(Bloomberg) -- There’s more trouble ahead for the short-dollar trade.
So says David Riley, chief investment strategist at BlueBay Asset Management LLP, an alternative debt manager with $60 billion. In April, he snapped up euro-dollar currency options to insulate local emerging-market investments from a rally in the greenback that he says may have more life yet.
“There is potential for a bit of a short squeeze and a pain trade in dollars and we want to protect ourselves from that,” Riley said in an interview. “It makes more sense in some of our multi-asset credit portfolios to hedge some of that exposure we have via EM.”

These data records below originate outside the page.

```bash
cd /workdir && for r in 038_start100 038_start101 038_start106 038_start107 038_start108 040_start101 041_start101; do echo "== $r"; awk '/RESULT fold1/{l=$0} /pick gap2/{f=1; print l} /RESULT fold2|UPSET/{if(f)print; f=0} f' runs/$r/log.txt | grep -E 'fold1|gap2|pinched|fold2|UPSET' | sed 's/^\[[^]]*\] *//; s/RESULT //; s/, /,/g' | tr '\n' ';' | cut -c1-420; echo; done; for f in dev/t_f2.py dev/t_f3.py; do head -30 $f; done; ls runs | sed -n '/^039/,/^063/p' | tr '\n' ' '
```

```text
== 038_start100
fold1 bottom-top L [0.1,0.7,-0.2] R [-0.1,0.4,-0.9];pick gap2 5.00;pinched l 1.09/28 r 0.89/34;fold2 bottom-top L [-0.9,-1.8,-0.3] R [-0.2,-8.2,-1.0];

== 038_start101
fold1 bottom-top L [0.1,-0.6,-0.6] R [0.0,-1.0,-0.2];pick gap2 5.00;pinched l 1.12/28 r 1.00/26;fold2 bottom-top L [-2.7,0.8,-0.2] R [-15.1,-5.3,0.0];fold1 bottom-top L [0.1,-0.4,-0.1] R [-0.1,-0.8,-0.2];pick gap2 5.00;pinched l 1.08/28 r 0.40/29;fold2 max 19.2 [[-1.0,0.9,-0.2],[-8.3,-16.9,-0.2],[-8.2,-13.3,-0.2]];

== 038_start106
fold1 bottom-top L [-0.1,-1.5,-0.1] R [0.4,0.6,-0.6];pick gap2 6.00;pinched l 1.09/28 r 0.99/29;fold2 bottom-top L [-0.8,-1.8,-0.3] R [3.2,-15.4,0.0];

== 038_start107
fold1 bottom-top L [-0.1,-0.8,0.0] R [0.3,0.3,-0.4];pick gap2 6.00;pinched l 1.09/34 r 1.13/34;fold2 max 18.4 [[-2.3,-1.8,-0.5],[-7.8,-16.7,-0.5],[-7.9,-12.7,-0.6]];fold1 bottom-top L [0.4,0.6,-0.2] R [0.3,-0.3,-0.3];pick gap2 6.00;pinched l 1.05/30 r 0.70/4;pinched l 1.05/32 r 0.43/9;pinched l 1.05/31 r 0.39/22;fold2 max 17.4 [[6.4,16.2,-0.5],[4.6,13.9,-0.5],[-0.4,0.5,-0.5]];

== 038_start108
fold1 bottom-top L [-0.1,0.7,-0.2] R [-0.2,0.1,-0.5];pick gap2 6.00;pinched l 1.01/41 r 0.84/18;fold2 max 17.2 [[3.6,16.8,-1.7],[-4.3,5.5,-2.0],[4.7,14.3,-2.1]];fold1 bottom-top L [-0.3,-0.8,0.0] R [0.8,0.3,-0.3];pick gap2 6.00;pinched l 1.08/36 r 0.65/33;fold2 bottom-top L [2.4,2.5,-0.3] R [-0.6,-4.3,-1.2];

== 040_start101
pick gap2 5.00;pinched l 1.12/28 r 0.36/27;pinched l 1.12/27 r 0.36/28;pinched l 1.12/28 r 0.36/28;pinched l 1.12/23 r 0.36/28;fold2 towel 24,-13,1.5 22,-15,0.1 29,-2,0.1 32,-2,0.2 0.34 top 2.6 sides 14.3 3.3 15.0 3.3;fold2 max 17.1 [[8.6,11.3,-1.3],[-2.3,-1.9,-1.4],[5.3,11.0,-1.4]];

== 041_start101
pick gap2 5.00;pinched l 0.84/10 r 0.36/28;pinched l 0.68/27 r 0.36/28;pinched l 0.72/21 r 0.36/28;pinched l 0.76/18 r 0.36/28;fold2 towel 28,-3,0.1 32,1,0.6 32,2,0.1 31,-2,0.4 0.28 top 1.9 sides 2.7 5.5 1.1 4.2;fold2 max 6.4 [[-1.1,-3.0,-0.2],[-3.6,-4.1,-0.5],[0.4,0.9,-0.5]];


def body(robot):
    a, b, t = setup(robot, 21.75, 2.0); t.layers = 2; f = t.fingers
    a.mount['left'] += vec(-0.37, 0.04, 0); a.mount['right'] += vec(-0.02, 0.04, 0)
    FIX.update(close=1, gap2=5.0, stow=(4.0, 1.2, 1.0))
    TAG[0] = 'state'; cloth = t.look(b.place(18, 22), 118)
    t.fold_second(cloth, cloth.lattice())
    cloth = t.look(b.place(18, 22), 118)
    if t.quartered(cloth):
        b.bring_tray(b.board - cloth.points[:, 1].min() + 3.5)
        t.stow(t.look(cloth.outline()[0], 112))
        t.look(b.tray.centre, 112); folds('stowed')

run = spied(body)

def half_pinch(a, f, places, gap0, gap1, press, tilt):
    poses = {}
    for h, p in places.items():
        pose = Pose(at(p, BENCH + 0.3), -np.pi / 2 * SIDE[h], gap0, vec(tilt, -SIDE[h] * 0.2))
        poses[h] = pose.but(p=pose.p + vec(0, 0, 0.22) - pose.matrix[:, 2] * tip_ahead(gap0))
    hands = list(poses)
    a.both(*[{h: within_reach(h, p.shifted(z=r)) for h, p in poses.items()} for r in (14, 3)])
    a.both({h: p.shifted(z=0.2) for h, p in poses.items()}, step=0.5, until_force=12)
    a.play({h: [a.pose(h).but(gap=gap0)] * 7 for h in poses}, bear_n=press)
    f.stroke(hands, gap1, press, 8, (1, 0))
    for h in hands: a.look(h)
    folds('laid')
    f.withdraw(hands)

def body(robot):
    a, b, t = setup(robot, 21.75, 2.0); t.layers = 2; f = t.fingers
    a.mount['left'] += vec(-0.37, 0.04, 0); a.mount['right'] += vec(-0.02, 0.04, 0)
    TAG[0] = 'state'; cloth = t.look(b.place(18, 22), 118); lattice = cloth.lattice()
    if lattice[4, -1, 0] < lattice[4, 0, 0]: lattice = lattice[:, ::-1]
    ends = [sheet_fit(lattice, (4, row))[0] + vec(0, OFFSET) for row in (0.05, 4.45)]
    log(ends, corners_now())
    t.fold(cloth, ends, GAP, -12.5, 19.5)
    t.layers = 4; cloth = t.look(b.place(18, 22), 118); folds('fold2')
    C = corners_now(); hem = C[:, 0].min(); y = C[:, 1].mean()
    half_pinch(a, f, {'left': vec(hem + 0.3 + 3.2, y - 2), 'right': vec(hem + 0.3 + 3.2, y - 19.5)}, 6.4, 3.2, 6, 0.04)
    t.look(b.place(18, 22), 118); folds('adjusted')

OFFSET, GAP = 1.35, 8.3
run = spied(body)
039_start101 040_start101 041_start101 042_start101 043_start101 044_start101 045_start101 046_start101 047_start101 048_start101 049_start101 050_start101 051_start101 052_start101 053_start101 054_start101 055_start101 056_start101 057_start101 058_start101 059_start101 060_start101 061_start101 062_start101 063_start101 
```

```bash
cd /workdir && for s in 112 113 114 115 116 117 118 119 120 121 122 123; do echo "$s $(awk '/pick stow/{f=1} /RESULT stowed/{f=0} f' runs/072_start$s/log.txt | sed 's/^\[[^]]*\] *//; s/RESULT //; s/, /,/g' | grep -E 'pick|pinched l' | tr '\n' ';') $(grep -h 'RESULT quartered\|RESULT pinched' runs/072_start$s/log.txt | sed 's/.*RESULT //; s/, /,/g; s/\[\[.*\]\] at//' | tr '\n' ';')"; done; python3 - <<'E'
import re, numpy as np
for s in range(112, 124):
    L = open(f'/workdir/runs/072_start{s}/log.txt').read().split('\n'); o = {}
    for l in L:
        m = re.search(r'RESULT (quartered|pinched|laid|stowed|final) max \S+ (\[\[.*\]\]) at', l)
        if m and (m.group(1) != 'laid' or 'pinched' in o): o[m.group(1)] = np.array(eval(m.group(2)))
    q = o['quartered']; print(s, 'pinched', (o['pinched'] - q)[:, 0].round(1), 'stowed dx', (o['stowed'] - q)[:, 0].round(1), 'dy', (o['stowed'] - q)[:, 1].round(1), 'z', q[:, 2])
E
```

Emerging markets have suffered as resurgent U.S. inflation expectations and Europe’s easing growth momentum fed dollar gains. The Bloomberg Dollar Spot Index has increased 3.1 percent since April 16, though speculative positioning remains notably bearish.
Investors who gobbled up developing-economy assets this year often did so unhedged, effectively banking on continued dollar weakness. Carry-trade returns from eight emerging markets, funded by short positions in the U.S. currency, turned negative for the year last week, according to one Bloomberg index.
Still, there’s some solace for emerging markets. The London-based investor sees the Treasury selloff stalling, for now, with the 10-year yield retreating from 3 percent notched last week. In April, Riley exited a short position on U.S. interest-rate futures established in October and turned neutral -- in discord with record bets against 10-year Treasury contracts. Subdued trend inflation and a Federal Reserve lacking hawkish zeal should support bond prices, according to Riley.
“We don’t think we’re going to get those signals until the June meeting,” he said. “At the moment, it pays to be on the sidelines even though we think over the next two years Treasury yields will move higher.”